Sure, it was a giggle to see the improbable reenactment of the final dance scene in Dirty Dancing. And sure, it was delicious to see Manning and wide receiver Odell Beckham, Jr. twirl each other around the football field, then launch into the iconic lift made famous by Patrick Swayze and Jennifer Grey.

But upon further viewing (like, um, maybe eight times), I realized what really entranced me was Manning’s performance. His dancing was dreadful. Truly. Terrible. Yet he didn’t let that keep him from throwing himself into the dance moves with uninhibited conviction.

He showed no trace of embarrassment. No trace of self-consciousness that millions of people were going to see him dance so awkwardly. No trace of concern that he, the great Eli Manning, revered for his grace on the football field, was going to imprint himself as a klutz on viewers’ minds.

Instead, Manning telegraphed only one thing: his total commitment to the moment. Never mind that he was giving his everything to an activity for which he was hopelessly unsuited. Ungraceful though he might be, Manning was having, so to speak, the time of his life.

And that made his performance an enchanting one.
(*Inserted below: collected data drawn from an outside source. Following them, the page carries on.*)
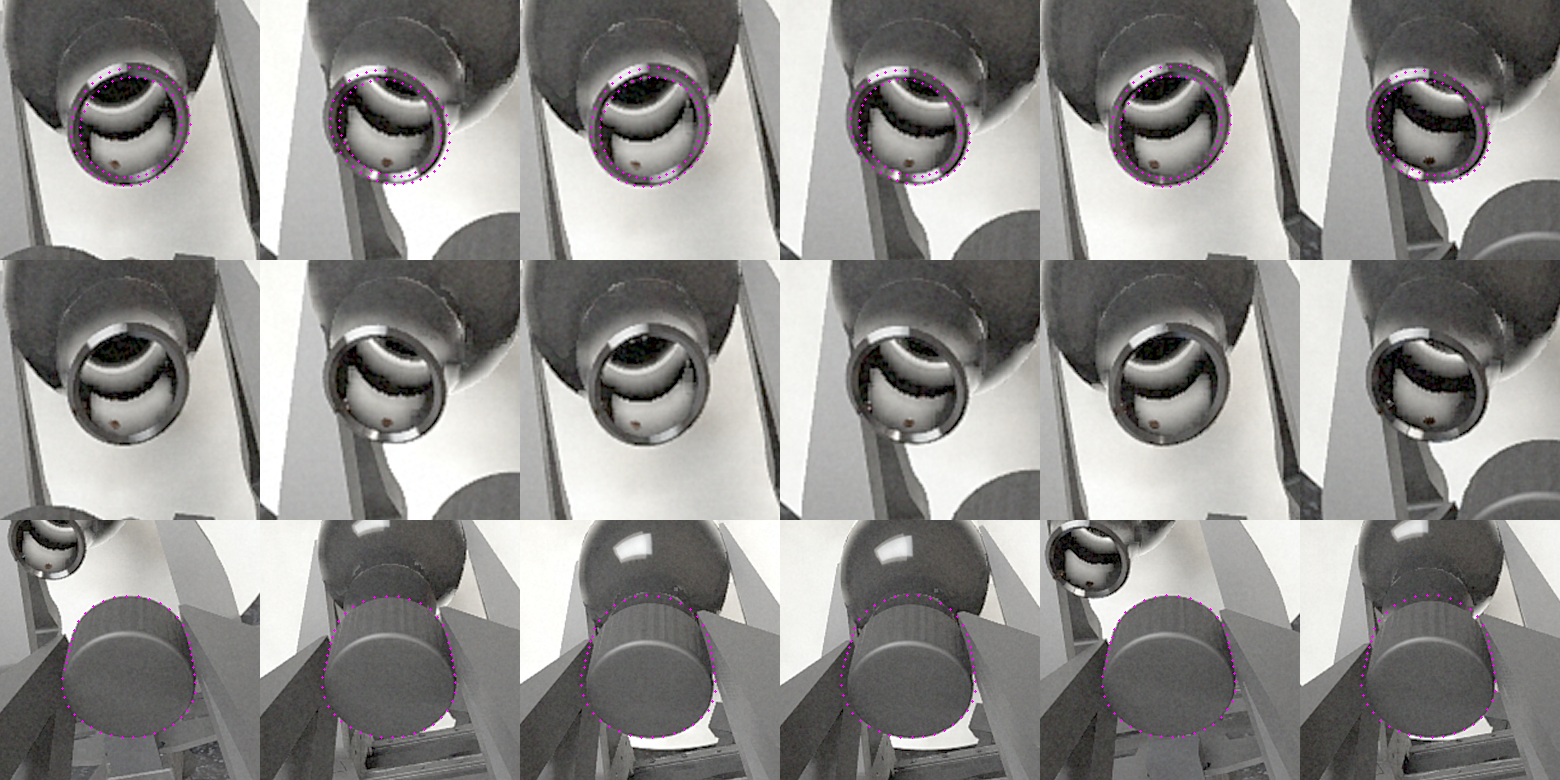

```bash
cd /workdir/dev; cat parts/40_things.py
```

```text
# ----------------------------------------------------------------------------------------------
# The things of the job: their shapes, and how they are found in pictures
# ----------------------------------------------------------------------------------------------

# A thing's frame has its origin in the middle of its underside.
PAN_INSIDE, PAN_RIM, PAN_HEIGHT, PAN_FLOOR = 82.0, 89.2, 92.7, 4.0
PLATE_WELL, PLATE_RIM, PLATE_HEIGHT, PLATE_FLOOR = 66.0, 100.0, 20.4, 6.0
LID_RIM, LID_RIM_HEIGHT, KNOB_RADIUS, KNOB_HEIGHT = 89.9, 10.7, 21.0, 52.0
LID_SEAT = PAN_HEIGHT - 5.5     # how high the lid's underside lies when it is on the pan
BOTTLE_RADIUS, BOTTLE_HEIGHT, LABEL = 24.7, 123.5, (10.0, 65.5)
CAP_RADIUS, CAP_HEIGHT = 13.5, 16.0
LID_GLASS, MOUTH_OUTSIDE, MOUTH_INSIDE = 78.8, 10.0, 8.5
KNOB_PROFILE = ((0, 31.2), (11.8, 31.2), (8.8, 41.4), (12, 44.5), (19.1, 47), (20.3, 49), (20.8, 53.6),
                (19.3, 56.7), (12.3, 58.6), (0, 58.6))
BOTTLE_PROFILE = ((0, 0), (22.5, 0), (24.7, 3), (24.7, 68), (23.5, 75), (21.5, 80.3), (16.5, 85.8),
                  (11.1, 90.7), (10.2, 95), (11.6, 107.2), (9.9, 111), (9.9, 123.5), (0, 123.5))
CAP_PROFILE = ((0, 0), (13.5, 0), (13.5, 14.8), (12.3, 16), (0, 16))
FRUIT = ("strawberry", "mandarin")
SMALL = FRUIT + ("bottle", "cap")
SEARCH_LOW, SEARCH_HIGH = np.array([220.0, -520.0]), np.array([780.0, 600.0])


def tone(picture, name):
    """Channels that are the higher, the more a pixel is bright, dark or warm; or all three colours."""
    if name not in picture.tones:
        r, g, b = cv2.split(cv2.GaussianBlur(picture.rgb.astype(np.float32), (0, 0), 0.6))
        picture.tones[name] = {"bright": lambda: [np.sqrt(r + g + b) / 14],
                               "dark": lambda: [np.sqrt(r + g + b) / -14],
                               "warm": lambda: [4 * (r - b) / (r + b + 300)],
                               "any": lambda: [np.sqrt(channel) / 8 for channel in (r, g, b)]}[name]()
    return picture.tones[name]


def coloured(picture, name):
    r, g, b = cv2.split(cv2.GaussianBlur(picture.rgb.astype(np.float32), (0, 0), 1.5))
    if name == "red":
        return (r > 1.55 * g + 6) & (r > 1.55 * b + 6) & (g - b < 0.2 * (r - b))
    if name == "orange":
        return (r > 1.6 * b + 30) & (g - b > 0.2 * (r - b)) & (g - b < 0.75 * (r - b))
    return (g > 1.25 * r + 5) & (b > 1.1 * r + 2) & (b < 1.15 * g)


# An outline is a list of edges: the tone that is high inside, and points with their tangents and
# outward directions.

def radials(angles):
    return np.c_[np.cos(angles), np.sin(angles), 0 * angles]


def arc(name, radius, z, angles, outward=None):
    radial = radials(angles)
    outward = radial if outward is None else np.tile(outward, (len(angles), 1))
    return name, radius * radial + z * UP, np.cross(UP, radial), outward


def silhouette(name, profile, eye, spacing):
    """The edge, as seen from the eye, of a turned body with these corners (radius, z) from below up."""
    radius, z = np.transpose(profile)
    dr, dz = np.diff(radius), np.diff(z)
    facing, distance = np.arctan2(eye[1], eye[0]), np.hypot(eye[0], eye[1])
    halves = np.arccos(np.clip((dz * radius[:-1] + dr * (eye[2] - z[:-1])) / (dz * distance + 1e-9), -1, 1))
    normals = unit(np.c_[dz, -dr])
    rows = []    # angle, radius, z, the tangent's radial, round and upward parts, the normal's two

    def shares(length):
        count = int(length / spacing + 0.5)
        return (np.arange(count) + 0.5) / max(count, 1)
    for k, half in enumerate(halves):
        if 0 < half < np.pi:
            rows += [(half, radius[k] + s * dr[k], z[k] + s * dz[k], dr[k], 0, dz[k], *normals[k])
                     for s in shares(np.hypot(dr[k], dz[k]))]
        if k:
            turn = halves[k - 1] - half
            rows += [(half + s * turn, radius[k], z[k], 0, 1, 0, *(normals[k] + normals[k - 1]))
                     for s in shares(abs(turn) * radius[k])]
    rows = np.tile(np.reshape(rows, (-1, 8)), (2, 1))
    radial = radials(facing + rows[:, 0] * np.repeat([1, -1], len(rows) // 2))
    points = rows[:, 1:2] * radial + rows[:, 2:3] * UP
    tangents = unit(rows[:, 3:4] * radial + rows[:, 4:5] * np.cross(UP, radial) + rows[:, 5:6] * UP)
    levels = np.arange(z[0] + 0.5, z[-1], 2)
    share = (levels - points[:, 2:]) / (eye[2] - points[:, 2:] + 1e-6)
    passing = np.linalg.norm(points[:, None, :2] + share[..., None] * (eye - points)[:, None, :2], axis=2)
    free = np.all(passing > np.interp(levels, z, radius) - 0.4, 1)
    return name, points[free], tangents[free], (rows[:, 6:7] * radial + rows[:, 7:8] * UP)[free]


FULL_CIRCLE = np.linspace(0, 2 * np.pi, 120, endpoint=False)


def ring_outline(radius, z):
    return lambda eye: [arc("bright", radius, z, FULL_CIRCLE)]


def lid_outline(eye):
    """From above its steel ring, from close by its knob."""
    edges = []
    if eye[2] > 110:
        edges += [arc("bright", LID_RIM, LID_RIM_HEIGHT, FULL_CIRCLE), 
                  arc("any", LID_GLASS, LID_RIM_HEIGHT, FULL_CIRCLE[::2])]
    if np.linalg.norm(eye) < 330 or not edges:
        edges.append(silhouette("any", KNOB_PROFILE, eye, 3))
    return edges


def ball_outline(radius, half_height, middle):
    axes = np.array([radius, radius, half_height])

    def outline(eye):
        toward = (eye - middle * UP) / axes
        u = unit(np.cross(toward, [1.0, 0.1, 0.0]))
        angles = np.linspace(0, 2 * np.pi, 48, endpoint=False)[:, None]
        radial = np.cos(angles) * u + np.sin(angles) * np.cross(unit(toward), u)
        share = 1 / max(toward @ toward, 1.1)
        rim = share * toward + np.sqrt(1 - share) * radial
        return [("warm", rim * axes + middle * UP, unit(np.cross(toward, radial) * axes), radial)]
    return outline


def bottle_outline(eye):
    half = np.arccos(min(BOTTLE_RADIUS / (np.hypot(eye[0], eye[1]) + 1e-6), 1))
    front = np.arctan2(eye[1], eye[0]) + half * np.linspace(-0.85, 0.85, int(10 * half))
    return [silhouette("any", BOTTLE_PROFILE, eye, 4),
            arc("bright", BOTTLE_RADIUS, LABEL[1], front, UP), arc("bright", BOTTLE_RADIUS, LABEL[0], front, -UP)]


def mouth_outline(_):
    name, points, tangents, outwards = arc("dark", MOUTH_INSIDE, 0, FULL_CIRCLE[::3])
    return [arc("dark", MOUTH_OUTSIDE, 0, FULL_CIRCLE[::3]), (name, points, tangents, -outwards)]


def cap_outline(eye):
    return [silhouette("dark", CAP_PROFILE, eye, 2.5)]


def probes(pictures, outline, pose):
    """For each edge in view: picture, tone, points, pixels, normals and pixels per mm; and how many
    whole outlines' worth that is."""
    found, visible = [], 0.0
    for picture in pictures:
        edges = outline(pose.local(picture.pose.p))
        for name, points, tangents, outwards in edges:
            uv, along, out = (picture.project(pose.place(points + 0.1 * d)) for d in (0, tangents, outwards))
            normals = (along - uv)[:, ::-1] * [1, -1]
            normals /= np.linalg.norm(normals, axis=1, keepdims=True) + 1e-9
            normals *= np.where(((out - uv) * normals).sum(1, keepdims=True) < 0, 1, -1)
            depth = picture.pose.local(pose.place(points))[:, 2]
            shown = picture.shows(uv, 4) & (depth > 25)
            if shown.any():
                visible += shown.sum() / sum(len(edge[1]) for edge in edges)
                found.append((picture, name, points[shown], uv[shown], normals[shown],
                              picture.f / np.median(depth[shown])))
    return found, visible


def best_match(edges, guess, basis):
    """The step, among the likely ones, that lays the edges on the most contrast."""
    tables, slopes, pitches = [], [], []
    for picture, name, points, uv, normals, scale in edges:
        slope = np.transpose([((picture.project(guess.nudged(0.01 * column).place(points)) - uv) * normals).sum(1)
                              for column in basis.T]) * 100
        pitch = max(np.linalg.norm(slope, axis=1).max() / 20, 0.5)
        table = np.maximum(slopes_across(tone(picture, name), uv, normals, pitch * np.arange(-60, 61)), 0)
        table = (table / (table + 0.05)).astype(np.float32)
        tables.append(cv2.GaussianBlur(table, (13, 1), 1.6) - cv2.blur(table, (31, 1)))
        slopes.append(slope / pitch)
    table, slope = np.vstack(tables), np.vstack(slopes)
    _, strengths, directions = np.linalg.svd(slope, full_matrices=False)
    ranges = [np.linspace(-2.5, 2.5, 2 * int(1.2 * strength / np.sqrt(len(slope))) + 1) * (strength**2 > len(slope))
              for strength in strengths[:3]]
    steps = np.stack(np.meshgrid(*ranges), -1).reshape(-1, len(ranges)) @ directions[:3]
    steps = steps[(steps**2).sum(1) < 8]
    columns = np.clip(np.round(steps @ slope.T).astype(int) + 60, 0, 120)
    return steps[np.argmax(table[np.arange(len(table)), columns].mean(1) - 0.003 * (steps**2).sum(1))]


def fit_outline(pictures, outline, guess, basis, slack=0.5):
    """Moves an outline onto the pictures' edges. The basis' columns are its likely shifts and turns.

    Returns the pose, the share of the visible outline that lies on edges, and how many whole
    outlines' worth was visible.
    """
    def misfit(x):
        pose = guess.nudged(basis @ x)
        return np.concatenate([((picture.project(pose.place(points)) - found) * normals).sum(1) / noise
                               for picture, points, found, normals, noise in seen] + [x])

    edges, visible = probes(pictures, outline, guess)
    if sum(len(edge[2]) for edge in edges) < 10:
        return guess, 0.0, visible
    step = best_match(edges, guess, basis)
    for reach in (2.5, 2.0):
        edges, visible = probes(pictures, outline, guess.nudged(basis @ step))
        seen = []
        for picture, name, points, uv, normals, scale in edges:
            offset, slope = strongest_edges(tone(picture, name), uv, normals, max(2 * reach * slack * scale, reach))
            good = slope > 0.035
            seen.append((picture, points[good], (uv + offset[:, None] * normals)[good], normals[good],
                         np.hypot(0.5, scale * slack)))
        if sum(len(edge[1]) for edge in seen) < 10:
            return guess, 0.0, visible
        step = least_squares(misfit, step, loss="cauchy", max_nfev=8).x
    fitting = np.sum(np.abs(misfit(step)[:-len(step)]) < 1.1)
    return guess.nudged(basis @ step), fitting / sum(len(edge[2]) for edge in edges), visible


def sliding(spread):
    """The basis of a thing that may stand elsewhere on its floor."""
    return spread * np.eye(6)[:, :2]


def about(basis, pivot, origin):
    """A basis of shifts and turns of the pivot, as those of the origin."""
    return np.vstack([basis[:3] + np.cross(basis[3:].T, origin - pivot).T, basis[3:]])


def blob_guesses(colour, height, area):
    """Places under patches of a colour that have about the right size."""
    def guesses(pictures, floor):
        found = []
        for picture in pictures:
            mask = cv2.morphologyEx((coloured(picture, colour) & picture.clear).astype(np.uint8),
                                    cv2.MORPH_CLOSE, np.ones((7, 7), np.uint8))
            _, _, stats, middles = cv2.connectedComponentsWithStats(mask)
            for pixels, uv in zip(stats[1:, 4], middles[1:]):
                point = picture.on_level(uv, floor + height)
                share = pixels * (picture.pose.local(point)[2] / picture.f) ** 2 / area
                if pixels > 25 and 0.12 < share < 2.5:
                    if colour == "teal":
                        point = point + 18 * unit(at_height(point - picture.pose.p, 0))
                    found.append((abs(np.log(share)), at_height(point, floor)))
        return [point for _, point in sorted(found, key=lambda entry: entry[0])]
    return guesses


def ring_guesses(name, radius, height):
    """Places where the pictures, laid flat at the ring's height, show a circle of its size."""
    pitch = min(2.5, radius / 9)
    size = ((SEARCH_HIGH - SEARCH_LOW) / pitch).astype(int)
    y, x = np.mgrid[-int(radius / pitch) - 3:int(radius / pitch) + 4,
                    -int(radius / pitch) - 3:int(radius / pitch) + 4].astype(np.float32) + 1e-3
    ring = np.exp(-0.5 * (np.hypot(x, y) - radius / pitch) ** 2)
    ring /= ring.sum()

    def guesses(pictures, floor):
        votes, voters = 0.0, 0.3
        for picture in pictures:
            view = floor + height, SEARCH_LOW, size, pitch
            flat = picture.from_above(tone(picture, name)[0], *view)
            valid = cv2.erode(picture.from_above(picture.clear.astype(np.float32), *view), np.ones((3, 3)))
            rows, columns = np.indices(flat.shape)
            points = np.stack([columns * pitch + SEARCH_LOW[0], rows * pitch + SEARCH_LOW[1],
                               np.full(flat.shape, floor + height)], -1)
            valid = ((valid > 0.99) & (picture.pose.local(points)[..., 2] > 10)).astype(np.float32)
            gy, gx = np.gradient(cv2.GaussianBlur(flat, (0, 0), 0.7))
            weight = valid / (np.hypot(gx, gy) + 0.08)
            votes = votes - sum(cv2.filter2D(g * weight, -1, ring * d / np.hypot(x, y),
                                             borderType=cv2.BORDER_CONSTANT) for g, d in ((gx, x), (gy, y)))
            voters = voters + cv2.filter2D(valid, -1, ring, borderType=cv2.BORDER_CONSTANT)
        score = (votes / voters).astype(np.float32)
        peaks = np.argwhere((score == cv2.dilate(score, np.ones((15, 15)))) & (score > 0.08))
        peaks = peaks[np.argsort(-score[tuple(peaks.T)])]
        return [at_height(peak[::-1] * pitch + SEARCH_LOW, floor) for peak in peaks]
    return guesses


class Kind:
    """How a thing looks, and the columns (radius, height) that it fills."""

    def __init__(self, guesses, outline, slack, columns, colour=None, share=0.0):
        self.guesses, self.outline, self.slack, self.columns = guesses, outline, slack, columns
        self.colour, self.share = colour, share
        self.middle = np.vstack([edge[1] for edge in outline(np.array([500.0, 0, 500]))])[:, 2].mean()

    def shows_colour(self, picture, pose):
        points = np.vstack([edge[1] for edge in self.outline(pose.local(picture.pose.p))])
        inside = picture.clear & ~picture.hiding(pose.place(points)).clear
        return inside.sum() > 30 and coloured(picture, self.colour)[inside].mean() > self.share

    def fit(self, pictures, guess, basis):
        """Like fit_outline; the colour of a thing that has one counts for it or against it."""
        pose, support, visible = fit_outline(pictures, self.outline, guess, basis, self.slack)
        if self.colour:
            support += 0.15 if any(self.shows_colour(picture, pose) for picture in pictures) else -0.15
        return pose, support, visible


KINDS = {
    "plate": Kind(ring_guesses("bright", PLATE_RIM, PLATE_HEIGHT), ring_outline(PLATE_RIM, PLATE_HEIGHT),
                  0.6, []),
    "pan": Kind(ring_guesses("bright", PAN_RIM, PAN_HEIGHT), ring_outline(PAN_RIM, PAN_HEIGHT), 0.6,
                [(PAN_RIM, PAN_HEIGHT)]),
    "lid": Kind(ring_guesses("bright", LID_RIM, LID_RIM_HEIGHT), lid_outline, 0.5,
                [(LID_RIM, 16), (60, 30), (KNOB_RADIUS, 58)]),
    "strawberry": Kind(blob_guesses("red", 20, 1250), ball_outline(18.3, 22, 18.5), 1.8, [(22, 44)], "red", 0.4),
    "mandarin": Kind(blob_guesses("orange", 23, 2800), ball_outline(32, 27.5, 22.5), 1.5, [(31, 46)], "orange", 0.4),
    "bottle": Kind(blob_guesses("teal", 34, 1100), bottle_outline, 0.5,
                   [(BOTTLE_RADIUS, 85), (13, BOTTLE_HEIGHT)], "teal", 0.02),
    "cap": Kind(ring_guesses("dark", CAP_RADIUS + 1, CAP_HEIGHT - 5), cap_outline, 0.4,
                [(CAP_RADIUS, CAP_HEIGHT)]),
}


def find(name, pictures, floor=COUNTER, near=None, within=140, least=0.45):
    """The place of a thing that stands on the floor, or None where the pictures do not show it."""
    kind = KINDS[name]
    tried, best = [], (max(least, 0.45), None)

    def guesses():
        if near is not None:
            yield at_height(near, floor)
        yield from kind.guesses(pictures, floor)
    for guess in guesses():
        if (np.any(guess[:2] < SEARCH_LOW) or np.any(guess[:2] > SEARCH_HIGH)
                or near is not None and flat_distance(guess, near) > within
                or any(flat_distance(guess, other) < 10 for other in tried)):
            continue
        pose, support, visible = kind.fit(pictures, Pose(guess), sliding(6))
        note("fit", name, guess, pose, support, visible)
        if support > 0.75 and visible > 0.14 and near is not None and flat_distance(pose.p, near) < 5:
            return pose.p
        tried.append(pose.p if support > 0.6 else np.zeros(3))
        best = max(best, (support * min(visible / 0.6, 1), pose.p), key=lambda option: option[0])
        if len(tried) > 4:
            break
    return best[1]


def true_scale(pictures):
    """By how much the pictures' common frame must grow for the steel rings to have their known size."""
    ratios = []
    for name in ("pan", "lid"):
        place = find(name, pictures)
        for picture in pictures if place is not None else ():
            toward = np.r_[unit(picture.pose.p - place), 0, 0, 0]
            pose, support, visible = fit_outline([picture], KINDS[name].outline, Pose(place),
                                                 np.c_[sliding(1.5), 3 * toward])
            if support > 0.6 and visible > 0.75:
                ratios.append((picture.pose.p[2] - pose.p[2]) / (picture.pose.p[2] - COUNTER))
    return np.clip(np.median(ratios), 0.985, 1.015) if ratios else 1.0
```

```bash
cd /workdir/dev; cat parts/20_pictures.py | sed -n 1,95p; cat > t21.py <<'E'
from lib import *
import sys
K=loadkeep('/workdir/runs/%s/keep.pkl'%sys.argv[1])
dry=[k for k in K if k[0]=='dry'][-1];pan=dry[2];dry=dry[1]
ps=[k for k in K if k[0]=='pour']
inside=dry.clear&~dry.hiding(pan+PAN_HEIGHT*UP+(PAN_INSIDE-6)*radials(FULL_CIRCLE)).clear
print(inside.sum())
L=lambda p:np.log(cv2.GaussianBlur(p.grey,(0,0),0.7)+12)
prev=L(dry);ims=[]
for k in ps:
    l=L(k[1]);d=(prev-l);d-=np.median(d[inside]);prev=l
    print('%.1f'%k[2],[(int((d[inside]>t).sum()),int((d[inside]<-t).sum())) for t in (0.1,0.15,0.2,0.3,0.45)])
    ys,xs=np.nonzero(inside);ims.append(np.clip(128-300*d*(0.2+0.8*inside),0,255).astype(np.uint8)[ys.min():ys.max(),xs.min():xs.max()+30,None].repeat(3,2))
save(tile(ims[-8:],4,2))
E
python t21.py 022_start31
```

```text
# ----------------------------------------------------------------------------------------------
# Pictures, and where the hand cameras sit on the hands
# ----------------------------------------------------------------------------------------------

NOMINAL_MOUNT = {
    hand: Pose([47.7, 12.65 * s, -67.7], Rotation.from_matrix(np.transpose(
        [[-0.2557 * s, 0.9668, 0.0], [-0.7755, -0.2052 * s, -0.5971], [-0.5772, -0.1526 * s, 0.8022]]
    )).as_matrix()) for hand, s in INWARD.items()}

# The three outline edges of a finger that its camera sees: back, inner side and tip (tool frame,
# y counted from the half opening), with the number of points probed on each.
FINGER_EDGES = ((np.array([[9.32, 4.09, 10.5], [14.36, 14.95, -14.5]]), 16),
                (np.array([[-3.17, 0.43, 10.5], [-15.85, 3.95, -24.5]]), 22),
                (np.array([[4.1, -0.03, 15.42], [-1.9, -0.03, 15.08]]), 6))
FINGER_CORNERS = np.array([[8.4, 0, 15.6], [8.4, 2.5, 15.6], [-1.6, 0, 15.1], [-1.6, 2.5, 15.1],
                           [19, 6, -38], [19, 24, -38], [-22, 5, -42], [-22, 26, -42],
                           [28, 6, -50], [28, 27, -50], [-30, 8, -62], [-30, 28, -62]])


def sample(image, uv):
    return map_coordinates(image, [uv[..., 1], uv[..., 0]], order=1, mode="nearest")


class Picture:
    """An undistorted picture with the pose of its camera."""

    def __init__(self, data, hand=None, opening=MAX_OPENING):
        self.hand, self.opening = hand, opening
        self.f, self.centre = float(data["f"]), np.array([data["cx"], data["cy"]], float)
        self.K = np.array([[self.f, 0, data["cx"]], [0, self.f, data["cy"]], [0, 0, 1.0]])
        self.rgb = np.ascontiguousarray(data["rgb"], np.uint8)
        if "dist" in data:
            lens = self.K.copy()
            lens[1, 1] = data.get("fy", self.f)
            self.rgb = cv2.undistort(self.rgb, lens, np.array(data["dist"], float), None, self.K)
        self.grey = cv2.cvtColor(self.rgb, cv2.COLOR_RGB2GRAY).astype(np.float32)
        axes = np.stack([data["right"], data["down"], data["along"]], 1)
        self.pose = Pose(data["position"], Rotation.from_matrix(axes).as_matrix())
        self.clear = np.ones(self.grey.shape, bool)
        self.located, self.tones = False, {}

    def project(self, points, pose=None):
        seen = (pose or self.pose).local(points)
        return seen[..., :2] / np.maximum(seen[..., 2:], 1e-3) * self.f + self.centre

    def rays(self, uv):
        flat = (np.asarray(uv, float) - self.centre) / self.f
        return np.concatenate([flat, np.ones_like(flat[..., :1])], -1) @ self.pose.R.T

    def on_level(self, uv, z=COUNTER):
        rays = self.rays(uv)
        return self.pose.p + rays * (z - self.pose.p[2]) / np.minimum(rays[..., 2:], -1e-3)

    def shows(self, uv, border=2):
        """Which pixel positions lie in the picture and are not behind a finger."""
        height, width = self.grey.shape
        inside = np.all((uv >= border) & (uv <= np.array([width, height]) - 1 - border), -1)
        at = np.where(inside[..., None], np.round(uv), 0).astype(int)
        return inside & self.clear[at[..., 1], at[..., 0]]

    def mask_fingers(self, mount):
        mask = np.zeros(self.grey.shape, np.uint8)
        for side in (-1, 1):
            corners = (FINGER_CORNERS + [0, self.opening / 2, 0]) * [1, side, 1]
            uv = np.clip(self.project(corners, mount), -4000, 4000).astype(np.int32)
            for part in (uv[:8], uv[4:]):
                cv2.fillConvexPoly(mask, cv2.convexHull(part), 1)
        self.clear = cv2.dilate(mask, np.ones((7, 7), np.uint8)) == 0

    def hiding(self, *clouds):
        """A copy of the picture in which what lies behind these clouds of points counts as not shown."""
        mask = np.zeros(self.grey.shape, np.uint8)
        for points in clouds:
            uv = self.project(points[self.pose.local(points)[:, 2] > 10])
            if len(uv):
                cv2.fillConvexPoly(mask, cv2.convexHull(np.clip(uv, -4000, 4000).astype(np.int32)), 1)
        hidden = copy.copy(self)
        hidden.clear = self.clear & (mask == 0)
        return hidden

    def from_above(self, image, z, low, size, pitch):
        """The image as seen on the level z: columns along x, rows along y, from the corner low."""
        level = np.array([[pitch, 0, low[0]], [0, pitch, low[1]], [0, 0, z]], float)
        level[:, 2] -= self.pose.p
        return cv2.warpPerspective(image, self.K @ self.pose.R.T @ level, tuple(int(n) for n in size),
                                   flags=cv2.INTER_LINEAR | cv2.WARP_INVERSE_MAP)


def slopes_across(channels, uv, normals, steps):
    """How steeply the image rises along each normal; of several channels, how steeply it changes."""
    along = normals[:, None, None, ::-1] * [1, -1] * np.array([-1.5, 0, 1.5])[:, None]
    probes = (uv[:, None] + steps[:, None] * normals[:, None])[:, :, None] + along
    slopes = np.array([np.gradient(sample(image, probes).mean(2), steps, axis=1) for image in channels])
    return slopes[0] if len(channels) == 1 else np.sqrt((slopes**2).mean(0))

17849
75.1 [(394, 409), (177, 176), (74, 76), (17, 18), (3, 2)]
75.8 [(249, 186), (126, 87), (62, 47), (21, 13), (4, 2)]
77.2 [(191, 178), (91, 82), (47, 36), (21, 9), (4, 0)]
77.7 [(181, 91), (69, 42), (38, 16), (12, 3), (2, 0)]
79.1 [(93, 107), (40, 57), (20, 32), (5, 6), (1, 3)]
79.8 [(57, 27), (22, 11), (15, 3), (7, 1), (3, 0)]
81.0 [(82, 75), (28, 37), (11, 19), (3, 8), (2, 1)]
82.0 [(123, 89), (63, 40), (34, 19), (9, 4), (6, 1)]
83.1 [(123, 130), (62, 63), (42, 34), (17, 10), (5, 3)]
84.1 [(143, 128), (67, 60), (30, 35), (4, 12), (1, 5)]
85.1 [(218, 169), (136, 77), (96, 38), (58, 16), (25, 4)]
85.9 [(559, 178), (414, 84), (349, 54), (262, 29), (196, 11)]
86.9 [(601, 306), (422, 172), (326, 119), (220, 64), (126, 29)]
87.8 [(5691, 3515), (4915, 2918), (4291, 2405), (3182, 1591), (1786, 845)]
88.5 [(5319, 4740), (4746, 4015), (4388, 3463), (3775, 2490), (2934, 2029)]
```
An instructive one, too.

Playing with Abandon

I now try to approach my doumbek practice sessions with that same sort of outcome-be-damned attitude.

Yeah, my drumming is terrible, and unless I wake up with someone else’s fourth finger on my left hand, it will continue to be terrible.

But, hey, so what? I’ve never entertained a fantasy that I’ll someday play like Ossama Farouk. I do, however, now harbor a fantasy that, though quieter, in some ways feels grander: one day while torturing my poor doumbek, I’ll discover that I’m playing with the child-like abandon of Eli Manning.